Verizon's Media Failure Is Complete As Company Eyes AOL/Yahoo Sale
from the bumblin'-and-stumblin' dept
Back in 2014, Verizon decided it wanted to get into the media business. So it launched a website dubbed "Sugarstring." It didn't go very well. The website immediately gained attention for the fact that Verizon informed new journalist hires that they couldn't write about surveillance or net neutrality, two subjects Verizon is intimately involved in. The backlash was immediate, employees realized it was a shitshow and headed for the exits, and the whole thing was quickly shut down. But it was a good indication of what was to come.
Years later, Verizon moved on to an equally ill-fated effort, the acquisitions of both AOL (bought for $4.4 billion in 2015) and Yahoo (bought for $4.48 billion in 2017). Apparently, the executive brain trust at Verizon thought it would be a great idea to buy two sharply declining 90's media brands and mush them together, hoping this would allow them to magically elbow in on the Google ad revenues they'd coveted for so long. Of course that didn't go particularly well either.
There was the huge Yahoo hack, a massive privacy scandal where Verizon was busted modifying wireless data packets to track them around the internet without telling them (whoops!), and then of course the face plant by Go90, Verizon's attempt to rebrand itself as a sexy, Millennial-friendly streaming video service. Despite making a great stink about rebranding its AOL/Yahoo media and ad empire "Oath," by late 2018 Verizon was forced to acknowledge the whole thing was effectively worthless.
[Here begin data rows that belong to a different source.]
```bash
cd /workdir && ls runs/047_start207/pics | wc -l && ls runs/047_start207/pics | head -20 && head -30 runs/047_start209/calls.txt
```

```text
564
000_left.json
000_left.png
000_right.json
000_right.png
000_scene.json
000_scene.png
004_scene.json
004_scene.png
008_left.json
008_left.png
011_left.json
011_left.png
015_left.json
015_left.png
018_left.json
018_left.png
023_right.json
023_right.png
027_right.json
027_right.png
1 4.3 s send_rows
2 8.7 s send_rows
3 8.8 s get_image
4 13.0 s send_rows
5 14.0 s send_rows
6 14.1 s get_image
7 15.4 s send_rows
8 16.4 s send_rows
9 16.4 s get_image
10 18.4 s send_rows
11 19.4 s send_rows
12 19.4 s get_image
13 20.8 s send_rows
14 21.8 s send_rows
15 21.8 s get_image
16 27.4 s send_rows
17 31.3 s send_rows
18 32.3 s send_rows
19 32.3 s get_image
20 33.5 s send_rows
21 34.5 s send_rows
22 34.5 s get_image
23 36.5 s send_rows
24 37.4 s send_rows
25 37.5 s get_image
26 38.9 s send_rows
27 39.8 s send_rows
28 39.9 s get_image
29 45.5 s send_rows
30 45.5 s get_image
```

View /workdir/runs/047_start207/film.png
In 2019, Verizon wound up selling Tumblr to WordPress owner Automattic at a massive loss after a rocky ownership stretch. Last year it offloaded the Huffington Post. And this week, somebody leaked word to the press that Verizon was finally considering selling the whole mess, now creatively dubbed "Verizon Media Group":
"Verizon Communications Inc. is considering selling its media division, according to people familiar with the matter, as the telecommunications giant seeks to unload once high-flying dot-com brands such as Yahoo! and AOL. The company is talking to Apollo Global Management Inc. about a deal, they said. It couldn’t immediately be learned how a deal would be structured or if other suitors may emerge.
While whoever leaked word of the sale suggests the deal could come in around $5 billion, given the history of these assets I'd say it's probably a good bet the final sale figure could be dramatically less. Even calling Yahoo and AOL "once high-flying dot-com brands" seems generous in the TikTok, Facebook era. Verizon will now slink back to its core competences: running and building networks, and lobbying the federal government to prevent broadband competition.
As we've long noted, companies like AT&T and Verizon have spent the better part of a generation as government-pampered, natural monopolies. As such, creativity, competition, innovation, and adaptation are alien constructs. They're just not built for the kind of competition you see in markets like adtech or short-form online video. And when they do try to compete, that usually involves throwing money at often mindless acquisitions (see AT&T's $200 billion TV sector face plant). But despite billions of dollars, an ocean of regulatory favors, and endless hype, the end result has been a massive parade of stumbles.